Let $E$ be a measurable set and let $g$ be a function defined on $E$. The product $fg$ belongs to $L^1(E)$ for every function $f \in L^1(E)$

Question

Let $E$ be a measurable set and let $g$ be a function defined on $E$. The product $fg$ belongs to $L^1(E)$ for every function $f \in L^1(E)$ if and only if $g ∈ L^{\infty}(E)$.

Answer 1

Sketch of a home-made proof: I assume we are in a $\sigma$-compact measure space.
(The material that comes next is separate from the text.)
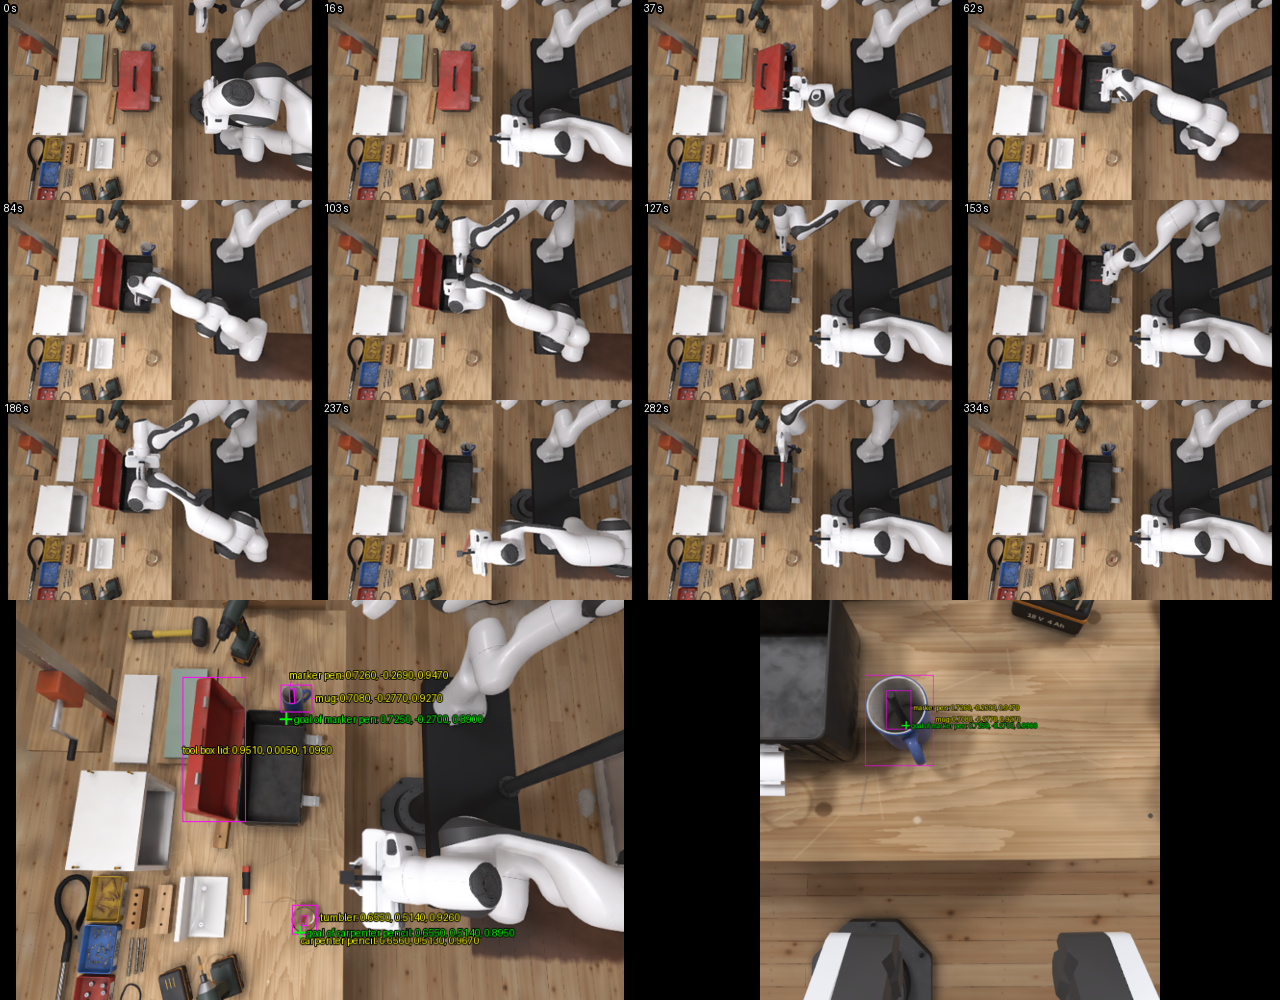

WLOG, $g\ge 0.$ Suppose $g\notin L^\infty.$ Then for any $a>0,$ there exists $b>a$ such that $0<\mu(\{a<g<b\})< \infty,$ here using $\sigma$-compactness. Using this repeatedly, we can choose $a_k > 2^k$ such that $0<\mu(\{a_k<g<a_{k+1}\})< \infty.$ Let $E_k = \{a_k<g<a_{k+1}\}.$ Set

$$f=\sum_{k=1}^{\infty} \frac{1}{k^2\mu(E_k)}\chi_{E_k}.$$

Then $f\in L^1.$ But

$$\int fg = \int \sum_{k=1}^{\infty} g\frac{1}{k^2\mu(E_k)}\chi_{E_k} \ge \sum_{k=1}^{\infty} \frac{2^k}{k^2} = \infty.$$

That's a contradiction, giving us the result.